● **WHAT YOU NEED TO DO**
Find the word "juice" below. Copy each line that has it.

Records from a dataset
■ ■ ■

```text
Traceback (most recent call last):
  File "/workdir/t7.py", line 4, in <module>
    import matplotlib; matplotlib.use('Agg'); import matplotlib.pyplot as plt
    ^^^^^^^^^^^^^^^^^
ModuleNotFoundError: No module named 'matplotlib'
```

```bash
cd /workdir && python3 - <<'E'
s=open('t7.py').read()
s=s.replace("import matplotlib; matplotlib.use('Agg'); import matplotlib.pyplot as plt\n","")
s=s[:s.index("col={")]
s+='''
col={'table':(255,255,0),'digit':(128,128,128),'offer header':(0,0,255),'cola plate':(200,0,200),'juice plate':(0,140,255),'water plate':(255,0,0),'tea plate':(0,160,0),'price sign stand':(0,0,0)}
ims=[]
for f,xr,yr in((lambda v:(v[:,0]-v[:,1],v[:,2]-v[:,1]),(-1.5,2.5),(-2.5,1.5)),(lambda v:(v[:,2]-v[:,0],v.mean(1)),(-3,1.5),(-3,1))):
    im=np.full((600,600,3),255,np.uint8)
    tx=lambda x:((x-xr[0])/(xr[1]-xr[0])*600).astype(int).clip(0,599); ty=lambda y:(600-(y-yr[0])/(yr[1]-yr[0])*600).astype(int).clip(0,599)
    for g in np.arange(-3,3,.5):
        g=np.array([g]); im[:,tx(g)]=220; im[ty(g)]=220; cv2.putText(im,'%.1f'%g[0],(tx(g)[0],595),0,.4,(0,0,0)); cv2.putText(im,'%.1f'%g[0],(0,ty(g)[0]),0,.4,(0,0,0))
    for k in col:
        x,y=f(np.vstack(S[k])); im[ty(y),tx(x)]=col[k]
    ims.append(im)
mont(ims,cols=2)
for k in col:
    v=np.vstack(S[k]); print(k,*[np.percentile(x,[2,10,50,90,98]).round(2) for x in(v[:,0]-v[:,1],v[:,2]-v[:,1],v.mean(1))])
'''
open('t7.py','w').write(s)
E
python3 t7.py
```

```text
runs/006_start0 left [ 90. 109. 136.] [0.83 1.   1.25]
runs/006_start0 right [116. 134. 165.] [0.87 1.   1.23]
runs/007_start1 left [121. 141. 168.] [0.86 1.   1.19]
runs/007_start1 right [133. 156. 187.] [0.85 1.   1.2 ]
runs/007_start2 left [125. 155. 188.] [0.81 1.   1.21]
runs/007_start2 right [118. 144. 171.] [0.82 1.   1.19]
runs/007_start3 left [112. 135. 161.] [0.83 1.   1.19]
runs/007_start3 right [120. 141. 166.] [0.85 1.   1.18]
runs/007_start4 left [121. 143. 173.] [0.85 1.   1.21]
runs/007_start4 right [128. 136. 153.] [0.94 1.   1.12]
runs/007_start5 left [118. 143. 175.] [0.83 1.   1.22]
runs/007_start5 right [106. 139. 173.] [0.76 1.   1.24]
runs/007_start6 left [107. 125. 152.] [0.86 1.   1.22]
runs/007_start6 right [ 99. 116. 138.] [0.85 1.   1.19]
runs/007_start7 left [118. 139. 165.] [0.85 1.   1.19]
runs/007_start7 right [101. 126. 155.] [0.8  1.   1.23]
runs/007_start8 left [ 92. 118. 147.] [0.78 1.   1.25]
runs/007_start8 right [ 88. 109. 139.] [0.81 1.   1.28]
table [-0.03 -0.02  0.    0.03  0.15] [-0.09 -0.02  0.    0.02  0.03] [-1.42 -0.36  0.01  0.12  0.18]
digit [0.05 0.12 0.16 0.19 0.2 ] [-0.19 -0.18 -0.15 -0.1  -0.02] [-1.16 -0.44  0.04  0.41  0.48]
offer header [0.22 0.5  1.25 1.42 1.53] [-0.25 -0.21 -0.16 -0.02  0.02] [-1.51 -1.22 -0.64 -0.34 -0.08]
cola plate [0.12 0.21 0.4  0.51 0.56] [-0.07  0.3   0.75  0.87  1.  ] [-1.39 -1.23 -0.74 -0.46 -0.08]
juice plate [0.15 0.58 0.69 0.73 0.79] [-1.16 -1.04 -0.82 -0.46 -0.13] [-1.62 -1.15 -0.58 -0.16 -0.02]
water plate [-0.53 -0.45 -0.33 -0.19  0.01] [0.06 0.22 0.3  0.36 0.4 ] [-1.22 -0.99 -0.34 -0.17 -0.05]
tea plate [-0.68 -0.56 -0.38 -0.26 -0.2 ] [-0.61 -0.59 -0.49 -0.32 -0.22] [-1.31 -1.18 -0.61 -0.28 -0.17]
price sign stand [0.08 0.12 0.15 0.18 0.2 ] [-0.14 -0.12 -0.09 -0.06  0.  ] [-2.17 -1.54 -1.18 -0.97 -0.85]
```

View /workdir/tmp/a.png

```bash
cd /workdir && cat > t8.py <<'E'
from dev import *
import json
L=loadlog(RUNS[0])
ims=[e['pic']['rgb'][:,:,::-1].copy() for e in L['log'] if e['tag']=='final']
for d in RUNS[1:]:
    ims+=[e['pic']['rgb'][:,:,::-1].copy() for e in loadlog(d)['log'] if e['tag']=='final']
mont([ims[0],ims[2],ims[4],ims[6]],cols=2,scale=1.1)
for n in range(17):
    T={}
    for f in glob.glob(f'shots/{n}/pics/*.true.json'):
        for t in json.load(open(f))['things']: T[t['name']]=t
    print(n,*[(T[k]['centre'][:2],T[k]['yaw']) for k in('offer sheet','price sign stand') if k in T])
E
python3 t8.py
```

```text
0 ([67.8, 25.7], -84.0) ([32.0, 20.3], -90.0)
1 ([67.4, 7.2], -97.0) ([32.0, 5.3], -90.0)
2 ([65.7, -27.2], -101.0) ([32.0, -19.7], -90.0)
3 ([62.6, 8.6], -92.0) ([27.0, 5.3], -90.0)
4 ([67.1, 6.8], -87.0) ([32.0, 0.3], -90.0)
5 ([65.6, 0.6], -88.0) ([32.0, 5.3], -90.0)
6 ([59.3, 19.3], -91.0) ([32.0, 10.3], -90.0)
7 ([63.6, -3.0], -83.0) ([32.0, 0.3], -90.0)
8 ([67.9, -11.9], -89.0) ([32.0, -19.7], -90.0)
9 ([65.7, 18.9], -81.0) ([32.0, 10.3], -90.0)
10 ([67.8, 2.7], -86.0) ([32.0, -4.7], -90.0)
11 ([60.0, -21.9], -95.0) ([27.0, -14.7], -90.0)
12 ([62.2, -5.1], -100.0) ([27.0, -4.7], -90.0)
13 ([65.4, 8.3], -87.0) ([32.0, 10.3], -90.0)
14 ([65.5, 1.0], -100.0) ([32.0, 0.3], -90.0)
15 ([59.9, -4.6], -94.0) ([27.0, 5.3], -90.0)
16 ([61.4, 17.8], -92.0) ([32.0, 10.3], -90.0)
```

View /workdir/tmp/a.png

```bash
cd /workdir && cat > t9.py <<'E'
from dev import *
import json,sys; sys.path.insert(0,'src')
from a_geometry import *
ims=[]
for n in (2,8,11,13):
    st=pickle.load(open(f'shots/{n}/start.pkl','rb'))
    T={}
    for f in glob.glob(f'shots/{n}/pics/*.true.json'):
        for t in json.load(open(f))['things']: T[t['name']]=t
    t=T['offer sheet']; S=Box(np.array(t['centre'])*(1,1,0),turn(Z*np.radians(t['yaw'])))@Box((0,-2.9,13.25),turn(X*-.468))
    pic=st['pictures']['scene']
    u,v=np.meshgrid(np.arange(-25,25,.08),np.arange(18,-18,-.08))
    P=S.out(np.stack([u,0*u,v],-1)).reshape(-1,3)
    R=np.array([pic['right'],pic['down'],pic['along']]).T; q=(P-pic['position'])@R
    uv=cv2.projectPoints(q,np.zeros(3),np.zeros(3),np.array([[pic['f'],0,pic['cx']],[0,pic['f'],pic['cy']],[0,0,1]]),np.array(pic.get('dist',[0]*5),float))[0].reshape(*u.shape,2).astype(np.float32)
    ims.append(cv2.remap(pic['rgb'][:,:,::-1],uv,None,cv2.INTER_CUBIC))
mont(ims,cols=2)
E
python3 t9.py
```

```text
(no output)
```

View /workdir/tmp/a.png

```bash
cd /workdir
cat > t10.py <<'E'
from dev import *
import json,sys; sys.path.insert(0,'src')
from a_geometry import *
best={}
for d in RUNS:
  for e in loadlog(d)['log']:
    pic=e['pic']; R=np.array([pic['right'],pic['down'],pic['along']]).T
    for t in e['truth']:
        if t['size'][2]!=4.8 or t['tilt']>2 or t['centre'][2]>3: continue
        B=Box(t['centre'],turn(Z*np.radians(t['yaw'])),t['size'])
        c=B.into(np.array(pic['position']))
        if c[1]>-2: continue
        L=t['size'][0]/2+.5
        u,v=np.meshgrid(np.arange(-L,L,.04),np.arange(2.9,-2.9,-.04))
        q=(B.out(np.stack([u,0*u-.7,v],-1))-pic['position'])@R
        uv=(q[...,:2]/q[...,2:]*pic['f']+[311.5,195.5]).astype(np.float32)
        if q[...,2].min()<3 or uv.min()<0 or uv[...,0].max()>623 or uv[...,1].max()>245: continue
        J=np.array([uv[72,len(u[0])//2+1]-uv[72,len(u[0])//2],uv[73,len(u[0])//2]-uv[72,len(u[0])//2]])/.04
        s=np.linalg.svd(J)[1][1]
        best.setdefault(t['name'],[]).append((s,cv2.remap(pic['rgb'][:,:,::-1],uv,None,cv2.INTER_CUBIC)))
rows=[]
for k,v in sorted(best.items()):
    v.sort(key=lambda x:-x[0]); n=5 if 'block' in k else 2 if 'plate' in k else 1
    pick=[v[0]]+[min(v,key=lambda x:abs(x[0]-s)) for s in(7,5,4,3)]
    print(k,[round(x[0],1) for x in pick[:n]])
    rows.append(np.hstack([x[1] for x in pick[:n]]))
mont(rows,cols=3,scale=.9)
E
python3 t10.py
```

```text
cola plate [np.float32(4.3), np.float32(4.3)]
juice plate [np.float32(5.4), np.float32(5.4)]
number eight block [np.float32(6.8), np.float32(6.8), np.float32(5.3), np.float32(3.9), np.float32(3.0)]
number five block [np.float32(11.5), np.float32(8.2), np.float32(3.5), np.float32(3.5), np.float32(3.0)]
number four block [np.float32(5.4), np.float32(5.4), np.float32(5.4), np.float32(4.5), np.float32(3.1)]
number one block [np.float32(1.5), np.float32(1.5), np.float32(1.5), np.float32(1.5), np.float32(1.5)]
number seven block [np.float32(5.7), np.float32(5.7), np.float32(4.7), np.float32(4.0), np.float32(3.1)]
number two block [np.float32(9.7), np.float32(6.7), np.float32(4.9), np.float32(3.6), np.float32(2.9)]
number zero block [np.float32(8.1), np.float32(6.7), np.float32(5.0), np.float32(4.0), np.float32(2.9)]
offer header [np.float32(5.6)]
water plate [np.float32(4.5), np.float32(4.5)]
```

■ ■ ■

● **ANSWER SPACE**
col={'table':(255,255,0),'digit':(128,128,128),'offer header':(0,0,255),'cola plate':(200,0,200),'juice plate':(0,140,255),'water plate':(255,0,0),'tea plate':(0,160,0),'price sign stand':(0,0,0)}
juice plate [0.15 0.58 0.69 0.73 0.79] [-1.16 -1.04 -0.82 -0.46 -0.13] [-1.62 -1.15 -0.58 -0.16 -0.02]
juice plate [np.float32(5.4), np.float32(5.4)]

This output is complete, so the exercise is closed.